In this study, the phytochemical composition of the fruits extract of T. grandis was evaluated and we investigated the antibacterial activity of extract together with isolated compounds investigated. Qualitatively, the crude extract contains anthraquinones, polyphenols, sterols, triterpenes and tannins but not flavonoïds, xanthocyanates and saponins (Table 1).

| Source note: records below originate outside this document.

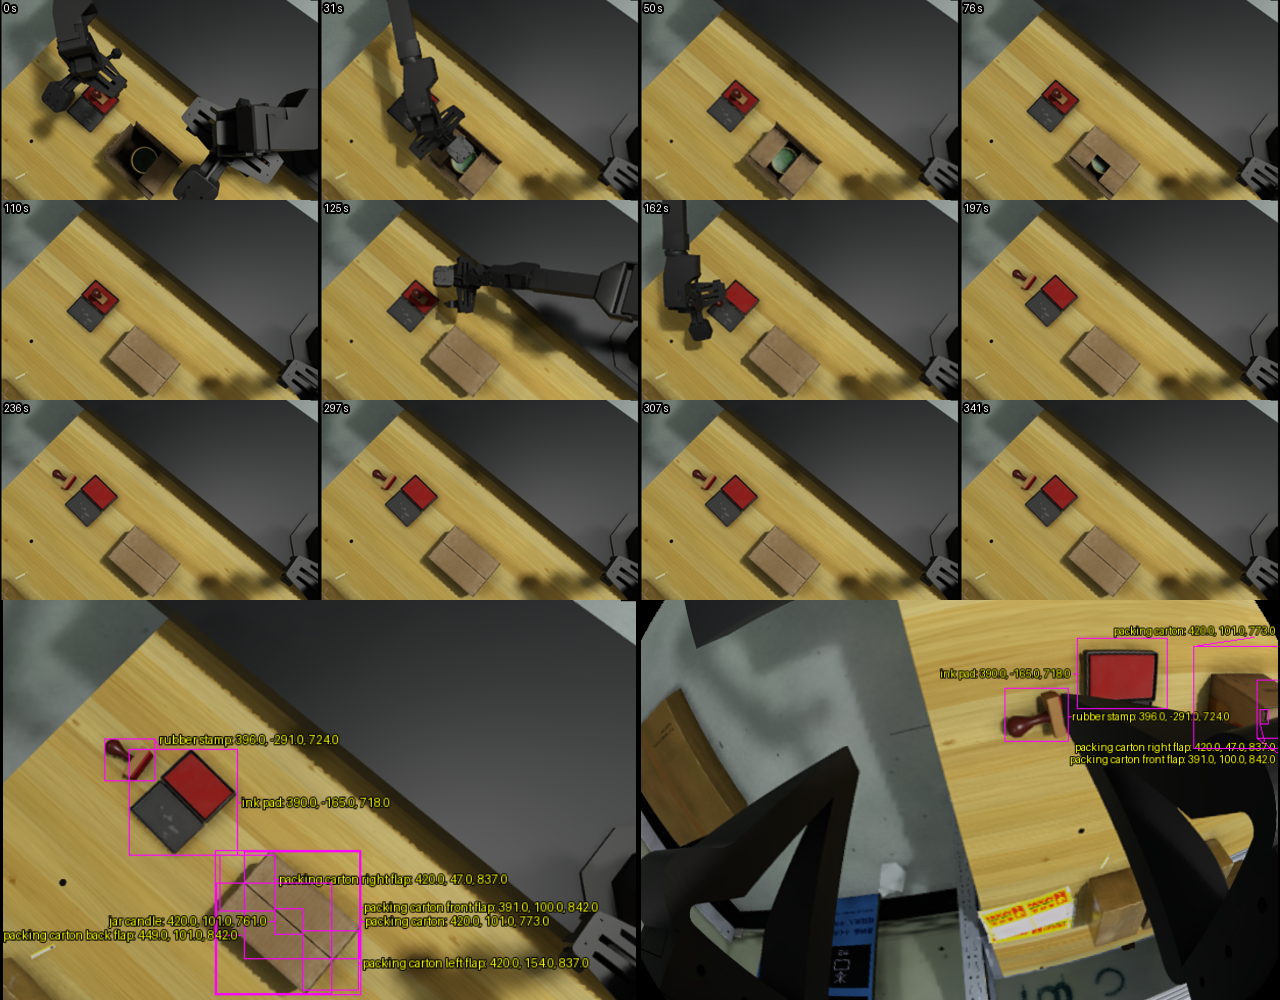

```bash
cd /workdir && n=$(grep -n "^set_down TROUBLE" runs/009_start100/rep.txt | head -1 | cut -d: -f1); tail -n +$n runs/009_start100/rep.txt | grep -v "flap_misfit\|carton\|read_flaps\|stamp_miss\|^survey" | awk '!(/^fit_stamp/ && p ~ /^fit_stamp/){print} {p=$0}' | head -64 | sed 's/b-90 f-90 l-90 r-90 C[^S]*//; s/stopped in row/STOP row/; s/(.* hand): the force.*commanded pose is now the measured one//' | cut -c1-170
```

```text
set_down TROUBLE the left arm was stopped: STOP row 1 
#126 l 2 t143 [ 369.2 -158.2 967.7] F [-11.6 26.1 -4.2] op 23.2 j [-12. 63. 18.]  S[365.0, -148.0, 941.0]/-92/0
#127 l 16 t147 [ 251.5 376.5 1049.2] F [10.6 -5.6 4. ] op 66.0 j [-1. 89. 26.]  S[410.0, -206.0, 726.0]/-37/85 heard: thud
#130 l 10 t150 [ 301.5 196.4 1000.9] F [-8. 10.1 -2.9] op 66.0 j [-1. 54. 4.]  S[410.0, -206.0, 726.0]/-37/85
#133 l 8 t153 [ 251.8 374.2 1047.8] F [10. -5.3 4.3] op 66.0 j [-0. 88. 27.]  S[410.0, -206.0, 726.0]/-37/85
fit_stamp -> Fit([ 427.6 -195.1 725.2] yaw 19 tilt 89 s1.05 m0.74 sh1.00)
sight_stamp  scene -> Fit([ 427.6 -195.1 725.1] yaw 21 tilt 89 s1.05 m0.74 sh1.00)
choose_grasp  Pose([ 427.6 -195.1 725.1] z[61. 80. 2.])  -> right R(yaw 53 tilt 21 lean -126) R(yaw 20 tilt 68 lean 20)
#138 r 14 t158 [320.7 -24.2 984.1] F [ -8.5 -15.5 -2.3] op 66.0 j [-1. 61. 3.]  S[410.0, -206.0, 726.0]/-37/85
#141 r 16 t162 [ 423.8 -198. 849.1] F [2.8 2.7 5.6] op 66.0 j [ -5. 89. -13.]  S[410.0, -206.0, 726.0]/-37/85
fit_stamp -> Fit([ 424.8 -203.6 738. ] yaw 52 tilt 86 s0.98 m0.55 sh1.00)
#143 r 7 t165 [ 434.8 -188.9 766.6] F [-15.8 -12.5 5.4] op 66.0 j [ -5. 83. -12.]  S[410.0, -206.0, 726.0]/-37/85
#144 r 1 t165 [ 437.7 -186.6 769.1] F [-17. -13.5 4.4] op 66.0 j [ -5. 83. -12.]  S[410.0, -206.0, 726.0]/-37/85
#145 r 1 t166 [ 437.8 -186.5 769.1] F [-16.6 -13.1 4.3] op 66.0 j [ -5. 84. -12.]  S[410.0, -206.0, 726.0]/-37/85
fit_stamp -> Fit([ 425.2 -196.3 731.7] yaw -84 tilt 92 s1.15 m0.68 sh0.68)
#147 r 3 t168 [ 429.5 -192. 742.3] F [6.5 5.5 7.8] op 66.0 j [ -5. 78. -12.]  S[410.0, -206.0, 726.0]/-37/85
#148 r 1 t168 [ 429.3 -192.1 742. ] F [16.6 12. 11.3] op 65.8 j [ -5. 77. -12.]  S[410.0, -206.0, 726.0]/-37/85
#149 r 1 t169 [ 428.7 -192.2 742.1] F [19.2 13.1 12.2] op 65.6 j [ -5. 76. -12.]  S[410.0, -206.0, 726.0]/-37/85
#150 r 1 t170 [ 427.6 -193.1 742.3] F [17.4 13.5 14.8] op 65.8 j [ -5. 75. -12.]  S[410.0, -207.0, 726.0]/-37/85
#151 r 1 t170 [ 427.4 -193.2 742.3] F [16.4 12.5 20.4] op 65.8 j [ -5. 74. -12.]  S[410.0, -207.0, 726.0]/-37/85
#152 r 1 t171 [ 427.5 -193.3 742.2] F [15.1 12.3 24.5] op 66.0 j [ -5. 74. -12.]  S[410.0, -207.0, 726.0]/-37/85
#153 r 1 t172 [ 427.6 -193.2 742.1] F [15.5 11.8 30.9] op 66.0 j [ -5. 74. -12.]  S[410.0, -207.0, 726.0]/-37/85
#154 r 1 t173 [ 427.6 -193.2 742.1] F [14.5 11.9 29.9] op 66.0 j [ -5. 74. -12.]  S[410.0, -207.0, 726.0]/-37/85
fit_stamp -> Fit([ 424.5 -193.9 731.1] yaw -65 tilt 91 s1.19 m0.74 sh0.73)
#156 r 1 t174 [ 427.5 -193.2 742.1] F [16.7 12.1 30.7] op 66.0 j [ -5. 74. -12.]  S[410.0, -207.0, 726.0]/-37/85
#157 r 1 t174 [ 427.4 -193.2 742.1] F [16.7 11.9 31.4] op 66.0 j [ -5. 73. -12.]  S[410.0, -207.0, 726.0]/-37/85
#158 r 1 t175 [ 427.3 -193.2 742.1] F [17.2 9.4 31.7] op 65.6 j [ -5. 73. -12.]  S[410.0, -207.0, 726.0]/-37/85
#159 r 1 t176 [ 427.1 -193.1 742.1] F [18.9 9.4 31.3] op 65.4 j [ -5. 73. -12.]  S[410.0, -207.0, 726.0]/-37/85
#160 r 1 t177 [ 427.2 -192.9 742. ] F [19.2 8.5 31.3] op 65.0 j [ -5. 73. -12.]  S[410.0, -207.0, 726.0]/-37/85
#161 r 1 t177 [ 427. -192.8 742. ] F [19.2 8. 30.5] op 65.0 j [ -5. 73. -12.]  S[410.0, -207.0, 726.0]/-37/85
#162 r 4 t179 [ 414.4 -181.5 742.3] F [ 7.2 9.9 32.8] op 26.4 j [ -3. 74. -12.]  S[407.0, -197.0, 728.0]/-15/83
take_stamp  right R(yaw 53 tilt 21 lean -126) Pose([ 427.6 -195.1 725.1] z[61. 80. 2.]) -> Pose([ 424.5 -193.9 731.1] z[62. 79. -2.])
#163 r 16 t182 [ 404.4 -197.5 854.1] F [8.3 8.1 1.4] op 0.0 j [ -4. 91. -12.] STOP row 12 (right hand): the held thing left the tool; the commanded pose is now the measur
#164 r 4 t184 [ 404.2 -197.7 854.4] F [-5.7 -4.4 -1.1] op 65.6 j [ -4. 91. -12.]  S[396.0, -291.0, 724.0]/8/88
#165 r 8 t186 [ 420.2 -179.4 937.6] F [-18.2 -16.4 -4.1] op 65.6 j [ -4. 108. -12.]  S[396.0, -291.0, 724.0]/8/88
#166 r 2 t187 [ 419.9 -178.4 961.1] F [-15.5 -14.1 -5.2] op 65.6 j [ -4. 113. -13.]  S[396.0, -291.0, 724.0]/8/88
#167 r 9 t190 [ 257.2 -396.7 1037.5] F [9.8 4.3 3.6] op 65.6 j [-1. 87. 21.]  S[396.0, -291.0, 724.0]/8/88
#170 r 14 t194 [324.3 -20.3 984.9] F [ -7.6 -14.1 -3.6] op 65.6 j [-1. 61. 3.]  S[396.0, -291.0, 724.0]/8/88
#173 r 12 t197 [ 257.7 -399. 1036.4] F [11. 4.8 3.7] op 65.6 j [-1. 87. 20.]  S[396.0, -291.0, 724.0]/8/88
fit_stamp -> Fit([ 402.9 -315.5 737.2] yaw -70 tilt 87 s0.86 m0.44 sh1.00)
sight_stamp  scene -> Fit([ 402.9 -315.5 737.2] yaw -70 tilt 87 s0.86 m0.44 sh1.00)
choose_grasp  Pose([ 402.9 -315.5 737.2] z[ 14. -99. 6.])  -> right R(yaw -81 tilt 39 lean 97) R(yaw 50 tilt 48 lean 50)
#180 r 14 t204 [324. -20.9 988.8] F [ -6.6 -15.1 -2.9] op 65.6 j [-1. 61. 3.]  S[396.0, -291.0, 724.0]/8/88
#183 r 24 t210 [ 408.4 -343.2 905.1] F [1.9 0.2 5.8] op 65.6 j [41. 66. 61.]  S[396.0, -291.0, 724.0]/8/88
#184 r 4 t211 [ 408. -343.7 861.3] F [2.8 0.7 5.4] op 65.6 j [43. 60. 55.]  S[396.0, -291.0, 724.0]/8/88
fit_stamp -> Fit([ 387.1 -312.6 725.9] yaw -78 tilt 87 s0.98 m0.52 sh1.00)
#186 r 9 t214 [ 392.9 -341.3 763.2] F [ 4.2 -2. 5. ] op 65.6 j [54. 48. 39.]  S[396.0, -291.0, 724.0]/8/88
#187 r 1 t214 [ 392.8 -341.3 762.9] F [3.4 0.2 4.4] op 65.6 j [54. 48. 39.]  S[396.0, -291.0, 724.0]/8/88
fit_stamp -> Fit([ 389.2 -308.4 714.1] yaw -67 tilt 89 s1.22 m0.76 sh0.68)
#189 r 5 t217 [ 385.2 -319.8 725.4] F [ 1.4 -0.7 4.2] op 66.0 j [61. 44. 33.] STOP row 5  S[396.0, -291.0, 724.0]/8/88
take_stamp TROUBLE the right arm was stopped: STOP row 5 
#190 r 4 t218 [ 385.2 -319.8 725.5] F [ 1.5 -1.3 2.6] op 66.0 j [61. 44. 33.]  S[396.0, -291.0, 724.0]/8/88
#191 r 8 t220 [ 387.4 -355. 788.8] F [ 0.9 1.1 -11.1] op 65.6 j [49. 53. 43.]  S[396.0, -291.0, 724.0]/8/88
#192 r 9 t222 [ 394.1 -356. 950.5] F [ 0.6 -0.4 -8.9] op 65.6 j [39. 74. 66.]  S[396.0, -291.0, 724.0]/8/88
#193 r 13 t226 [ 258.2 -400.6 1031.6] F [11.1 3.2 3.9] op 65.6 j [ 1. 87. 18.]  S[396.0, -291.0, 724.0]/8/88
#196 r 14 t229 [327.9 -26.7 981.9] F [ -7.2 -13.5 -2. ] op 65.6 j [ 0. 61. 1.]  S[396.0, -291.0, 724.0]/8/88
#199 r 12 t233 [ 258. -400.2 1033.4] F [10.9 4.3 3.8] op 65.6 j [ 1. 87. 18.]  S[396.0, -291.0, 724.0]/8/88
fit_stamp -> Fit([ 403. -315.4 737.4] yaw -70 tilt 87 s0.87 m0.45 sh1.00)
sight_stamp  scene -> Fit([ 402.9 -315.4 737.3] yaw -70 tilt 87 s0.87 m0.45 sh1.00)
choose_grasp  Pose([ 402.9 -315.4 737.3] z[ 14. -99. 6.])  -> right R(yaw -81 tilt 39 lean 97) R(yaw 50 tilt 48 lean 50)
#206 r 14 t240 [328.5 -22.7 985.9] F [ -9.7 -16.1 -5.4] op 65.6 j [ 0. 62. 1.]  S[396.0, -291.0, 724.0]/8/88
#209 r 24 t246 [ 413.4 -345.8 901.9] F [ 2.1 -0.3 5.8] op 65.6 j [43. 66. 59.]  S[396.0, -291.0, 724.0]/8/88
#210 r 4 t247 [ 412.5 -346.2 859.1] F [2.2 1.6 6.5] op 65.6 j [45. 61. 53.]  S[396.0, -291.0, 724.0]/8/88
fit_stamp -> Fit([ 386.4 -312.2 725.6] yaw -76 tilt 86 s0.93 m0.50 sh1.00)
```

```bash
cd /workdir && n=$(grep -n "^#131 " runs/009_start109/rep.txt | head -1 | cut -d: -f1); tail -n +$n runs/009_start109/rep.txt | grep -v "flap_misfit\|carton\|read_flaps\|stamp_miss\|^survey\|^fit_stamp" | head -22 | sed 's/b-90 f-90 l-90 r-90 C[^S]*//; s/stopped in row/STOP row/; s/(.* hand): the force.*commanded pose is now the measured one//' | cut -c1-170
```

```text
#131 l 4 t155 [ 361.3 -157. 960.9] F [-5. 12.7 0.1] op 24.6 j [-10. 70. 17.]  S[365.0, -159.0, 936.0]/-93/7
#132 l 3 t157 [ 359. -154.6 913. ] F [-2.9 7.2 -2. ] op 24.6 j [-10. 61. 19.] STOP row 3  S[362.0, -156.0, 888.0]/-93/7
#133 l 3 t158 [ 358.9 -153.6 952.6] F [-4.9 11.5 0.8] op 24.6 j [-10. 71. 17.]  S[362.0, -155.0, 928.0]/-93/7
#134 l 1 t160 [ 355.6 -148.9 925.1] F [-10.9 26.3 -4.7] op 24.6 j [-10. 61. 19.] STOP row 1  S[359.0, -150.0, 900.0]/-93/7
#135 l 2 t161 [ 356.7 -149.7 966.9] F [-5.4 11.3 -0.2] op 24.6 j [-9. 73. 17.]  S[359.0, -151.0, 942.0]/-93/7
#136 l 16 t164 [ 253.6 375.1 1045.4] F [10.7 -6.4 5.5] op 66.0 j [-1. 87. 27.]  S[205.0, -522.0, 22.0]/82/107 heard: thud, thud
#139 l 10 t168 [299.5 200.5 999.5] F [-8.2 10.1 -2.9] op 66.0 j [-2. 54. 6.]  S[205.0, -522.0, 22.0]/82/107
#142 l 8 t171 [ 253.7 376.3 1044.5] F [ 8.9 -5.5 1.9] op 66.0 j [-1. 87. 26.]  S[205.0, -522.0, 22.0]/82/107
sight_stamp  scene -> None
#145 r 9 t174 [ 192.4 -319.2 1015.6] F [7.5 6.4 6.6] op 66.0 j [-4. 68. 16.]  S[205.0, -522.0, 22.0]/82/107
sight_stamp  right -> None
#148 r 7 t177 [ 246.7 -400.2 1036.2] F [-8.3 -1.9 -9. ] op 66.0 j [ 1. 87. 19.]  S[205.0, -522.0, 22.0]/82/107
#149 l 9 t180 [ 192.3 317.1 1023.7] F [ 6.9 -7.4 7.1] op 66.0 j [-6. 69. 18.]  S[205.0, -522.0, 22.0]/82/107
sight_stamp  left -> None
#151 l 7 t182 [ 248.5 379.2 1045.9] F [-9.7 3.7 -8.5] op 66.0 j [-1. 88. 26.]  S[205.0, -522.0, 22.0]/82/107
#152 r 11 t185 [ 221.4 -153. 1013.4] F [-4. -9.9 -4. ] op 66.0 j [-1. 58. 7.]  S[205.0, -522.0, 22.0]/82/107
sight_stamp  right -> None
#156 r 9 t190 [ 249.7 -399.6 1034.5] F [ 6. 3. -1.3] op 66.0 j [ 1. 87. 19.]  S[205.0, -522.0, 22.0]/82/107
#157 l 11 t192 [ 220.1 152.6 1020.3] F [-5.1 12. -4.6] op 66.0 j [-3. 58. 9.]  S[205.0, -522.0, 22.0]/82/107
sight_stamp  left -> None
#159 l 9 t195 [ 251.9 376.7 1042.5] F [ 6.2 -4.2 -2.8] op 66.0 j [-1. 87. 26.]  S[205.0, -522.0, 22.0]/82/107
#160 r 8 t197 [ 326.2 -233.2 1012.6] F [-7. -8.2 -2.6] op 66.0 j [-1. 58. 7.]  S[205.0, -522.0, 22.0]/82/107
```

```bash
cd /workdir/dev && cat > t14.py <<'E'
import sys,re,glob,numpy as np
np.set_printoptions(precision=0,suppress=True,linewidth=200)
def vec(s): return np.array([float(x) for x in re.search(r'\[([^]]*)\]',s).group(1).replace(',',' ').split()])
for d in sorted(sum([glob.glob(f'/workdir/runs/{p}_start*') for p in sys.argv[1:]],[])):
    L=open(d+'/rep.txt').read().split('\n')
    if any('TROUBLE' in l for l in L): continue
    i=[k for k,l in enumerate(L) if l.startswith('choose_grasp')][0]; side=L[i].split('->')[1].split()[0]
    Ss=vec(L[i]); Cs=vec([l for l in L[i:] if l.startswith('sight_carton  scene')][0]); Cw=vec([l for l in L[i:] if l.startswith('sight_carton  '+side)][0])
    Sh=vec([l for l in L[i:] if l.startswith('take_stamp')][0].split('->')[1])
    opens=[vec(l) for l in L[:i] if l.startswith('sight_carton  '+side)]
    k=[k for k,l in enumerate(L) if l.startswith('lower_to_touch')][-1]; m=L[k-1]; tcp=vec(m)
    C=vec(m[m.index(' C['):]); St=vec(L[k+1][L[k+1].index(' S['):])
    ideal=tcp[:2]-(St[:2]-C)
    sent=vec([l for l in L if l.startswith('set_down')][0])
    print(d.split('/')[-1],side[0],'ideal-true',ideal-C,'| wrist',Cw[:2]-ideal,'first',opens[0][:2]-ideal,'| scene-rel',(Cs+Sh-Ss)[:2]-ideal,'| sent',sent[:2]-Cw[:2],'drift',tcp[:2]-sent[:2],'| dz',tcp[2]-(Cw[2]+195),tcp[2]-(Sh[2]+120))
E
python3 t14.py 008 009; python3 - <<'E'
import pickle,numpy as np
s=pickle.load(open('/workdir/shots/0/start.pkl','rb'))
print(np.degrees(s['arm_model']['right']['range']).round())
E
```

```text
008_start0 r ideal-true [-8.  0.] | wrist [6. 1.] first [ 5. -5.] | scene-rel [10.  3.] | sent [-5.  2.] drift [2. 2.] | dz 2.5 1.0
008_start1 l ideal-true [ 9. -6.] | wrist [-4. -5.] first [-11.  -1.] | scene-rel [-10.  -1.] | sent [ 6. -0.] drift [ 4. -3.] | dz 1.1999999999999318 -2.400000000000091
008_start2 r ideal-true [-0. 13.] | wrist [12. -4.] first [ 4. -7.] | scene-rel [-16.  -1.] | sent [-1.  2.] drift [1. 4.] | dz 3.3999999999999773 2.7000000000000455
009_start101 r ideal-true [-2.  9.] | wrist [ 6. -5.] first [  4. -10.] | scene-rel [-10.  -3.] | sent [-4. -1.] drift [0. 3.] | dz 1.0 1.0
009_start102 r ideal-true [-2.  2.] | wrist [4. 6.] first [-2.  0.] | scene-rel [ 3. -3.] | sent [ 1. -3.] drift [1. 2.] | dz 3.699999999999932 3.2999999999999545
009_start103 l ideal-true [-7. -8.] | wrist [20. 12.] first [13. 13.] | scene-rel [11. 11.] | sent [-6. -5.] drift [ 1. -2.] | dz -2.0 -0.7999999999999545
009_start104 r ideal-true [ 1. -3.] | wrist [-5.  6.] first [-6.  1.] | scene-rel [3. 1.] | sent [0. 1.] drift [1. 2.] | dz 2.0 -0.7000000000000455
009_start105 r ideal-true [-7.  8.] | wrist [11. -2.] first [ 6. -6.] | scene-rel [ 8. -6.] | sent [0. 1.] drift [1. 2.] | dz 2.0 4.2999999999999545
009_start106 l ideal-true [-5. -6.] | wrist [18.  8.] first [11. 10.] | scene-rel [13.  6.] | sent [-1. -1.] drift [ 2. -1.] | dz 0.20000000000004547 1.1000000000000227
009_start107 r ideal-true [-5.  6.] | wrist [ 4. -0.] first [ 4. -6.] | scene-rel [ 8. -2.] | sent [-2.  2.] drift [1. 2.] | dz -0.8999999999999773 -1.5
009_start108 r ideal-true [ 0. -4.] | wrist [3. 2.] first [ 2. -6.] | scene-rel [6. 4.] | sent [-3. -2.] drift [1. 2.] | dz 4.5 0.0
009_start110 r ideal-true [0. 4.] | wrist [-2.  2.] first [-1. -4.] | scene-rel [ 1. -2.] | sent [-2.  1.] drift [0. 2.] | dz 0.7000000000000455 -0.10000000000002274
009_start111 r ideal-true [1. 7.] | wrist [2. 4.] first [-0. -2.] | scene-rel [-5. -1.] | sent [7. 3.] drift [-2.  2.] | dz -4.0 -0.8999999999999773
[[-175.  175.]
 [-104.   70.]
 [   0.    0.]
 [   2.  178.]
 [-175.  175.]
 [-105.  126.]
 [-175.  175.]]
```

Moreover, the results shown in Table 2 demonstrate that the ethanol extract of teak fruit displayed good activities against Escherichia coli (ATCC 8739), Pseudomonas aeruginosa (PA 01), Klebsiella pneumonia (ATCC 11296) and Escherichia aerogenes (ATCC 13048) with the MIC values ranging from 64 to 256 μg/mL. The isolated compounds(1–3) showed potent antibacterial activity toward these microorganisms. This supports the use of this plant in traditional medicine in the treatment of skin diseases. Compounds 1 and 2, with the same basic quinoidal skeletal units, were the most active against E. coli (32 μg/mL) and E. aerogene (16 μg/mL) respectively. In addition, compound 2 also presented a considerable antibacterial activity against P. aeruginosa (128 μg/mL).